The case against me:  I have a mustache that I have been known to wax.  I enjoy listening to records and believe that the sound has a quality absent from modern electronic recordings.  I enjoy sampling microbrews and frequenting gastropubs.  I enjoy demolition derbies in a non-ironic fashion. 
The case in my favor:  F*** hipsters.  I'm not one.  I've never even tasted a PBR, much less at a neighborhood dive while listening to the hot new band of which you've never heard.  Then again, have I mentioned how excited I am to have tickets to Cloud Nothings and the Japandroids later this month?  But you've heard of them, right?  Those acclaimed, totally non-hipster bands that are selling out dingy cement slabs while flannel-wearing douches sip small-batch whiskeys aged in barrels used to transport rum on the Pinta which has given them just the slightest hint of black currant?  Goddammit.  I think I might be a hipster.  But I'm fighting it.

This is the internal struggle that presented itself when I placed that title upon my blog post.  This blog, as with all things in life, is done for Nicole, my wife.  If it makes her happy, then I need no other reason.  So if I choose a blog title referencing Portlandia, the beacon of hipster folderol, I assign it no meaning other than loving her.  Now that we've worked our way through that, I have additional thoughts.

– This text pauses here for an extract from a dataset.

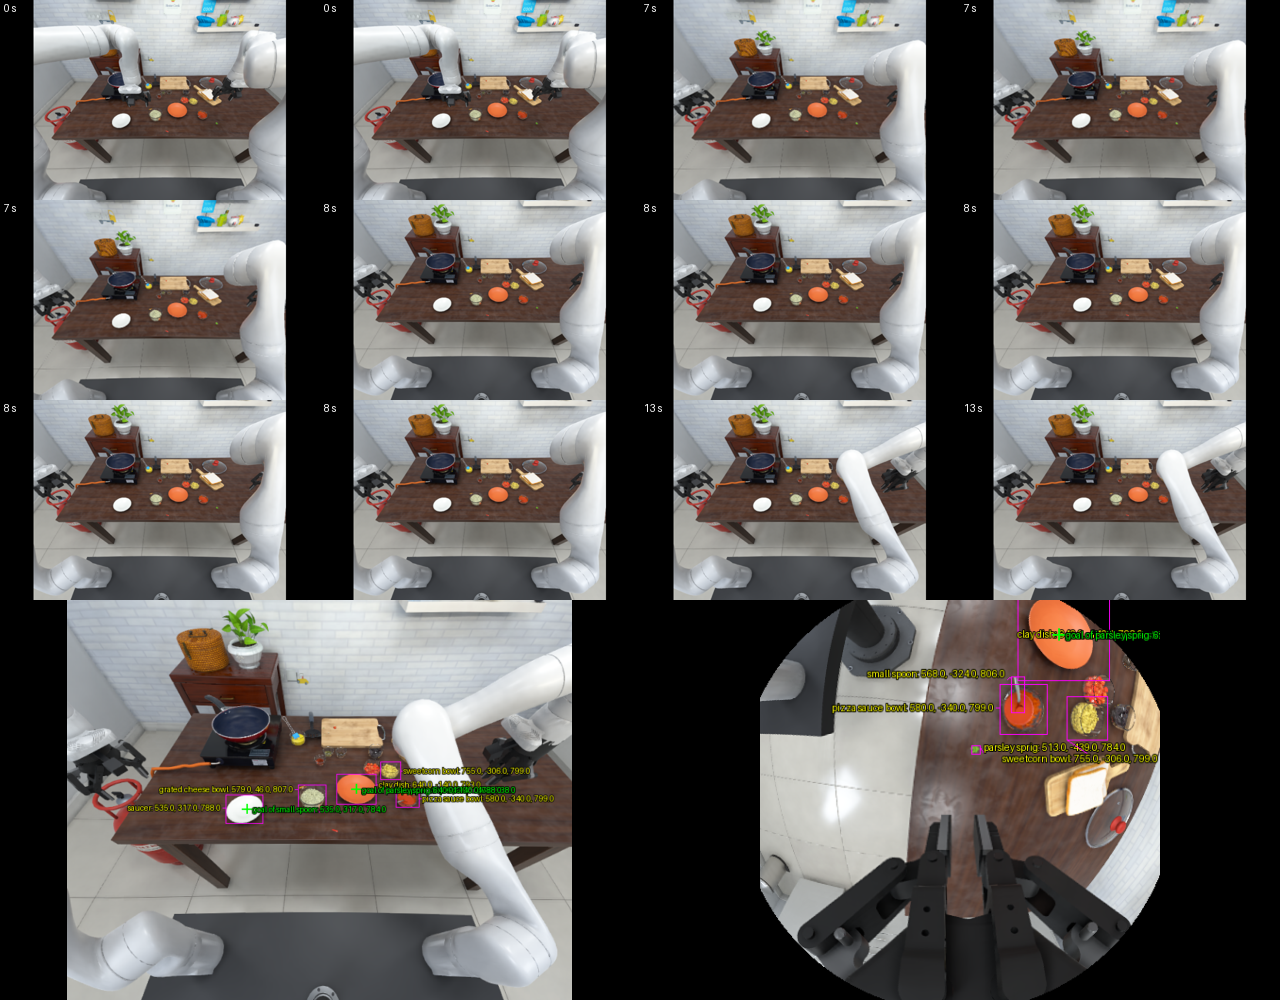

Baseball season in underway and things have not started well.  This is not a problem.  A sample size of less than 25-30 games is useless.  The Braves won't win 140 games, and the Astros won't lose...well, the Astros could lose 120.  Anyways, my Punk Rock Girl and I attended our first game of the season last night (Angels fell to the A's 8-1, blah).  The real excitement completely escape my attention until this morning.  Those who know me understand where my allegiances lie.  First and foremost:  God's Glory.  Seriously, though, it goes something like this:  Green Lantern (v2.0, aka Hal Jordan), the Phillies, my dogs, the rest of my friends and family, genocide, Coldplay.  As a Phillies major with a minor in the Angels, my hatreds are thus: Dodgers, Braves, Jayson Werth, Red Sox, Yankees.  So when I read the headline that a Dodger-Padres brawl resulted in a star pitcher's broken collarbone, you can imagine my excitement.  My excitement (please let it be Clayton Kershaw, please let it be Clayton Kershaw) turned to dismay when I clicked the link.

If there is one player in MLB that I feel an emotional connection to, it is Zack Greinke.  His troubles have been well documented, social anxiety disorder and depression.  Started in Kansas City, went to Milwaukee.  Came to the Angels then signed a huge contract last offseason with the Dodgers.  I champion him for standing up and creating awareness for his issues on a national scale.  What better way to deal with anxiety than standing on a raised platform in front of 40,000 people every five days?  For him to end last night as the focal point of a fight with lasting physical implications is disappointing.  He may be a Dodger, but he is also a kindred spirit.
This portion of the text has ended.